И вот, в суете переделки все эти бумаги просто засунули в коробку из-под одеял и благополучно забыли о них. Коробка простояла напротив камина несколько лет, так и не открытая. Бессчетное количество чашек кофе, бокалов вина, тарелок с местным сыром и паштетом, багетов и даже усталых ног не раз покоилось на её крышке, пока несколько месяцев назад про бумаги снова не вспомнили.
— Не думаю, что там что-то полезное, — заметил Оливье, возвращаясь к столику Гамашей после того, как подал Рут её ирландский кофе и бекон.

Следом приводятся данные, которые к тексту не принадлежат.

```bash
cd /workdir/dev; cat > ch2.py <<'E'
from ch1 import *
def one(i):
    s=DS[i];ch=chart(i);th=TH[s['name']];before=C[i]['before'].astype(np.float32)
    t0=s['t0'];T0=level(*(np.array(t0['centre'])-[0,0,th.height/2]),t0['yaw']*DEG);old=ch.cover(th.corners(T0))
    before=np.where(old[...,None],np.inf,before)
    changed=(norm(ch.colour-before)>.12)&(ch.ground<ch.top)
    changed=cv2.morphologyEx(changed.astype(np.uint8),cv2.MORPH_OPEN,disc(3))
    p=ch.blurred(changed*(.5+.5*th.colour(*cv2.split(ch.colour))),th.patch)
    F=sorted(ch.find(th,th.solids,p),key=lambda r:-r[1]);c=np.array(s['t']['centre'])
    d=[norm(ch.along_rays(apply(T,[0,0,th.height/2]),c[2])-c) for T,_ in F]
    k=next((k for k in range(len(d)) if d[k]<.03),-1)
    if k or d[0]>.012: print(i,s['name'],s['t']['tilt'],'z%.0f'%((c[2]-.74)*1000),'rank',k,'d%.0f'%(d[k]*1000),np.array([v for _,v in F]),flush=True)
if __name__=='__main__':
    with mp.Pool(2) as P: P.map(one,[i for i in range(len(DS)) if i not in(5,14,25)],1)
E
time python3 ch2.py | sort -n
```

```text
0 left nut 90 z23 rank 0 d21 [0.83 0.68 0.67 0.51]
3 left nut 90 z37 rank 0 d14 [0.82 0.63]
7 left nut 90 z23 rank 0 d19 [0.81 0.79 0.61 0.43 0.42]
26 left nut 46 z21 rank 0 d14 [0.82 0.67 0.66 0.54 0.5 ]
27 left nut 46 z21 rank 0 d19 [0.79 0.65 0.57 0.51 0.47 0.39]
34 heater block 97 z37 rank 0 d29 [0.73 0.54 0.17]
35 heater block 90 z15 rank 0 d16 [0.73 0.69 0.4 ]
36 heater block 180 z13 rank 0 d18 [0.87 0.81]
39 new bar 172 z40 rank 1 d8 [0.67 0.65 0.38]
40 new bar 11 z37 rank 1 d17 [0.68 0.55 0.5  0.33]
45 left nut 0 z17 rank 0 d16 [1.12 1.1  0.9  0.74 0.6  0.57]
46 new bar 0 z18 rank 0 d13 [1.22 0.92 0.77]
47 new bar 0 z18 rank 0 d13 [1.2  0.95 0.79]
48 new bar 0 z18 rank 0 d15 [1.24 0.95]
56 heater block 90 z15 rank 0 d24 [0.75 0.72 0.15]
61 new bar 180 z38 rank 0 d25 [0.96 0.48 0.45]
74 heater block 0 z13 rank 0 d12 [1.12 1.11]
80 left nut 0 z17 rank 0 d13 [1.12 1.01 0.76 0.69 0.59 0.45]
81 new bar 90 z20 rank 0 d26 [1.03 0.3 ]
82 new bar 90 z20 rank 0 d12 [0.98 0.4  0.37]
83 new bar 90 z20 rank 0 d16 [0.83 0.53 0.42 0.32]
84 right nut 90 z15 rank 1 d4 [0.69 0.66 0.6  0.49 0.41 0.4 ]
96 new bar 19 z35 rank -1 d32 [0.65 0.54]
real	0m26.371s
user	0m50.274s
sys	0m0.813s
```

— И за счёт чего только эта женщина умудряется оставаться в живых? — задалась вопросом Рейн-Мари.
— Это всё желчь, — ответил Оливье. — Она же полна желчи без примесей и потому никогда не умрёт. — Он взглянул на Рейн-Мари. — Не думаю, что ты захочешь ей помогать.
— Ну, кому же хочется работать рядом с сосудом, полным чистейшей желчи? — ответила Рейн-Мари.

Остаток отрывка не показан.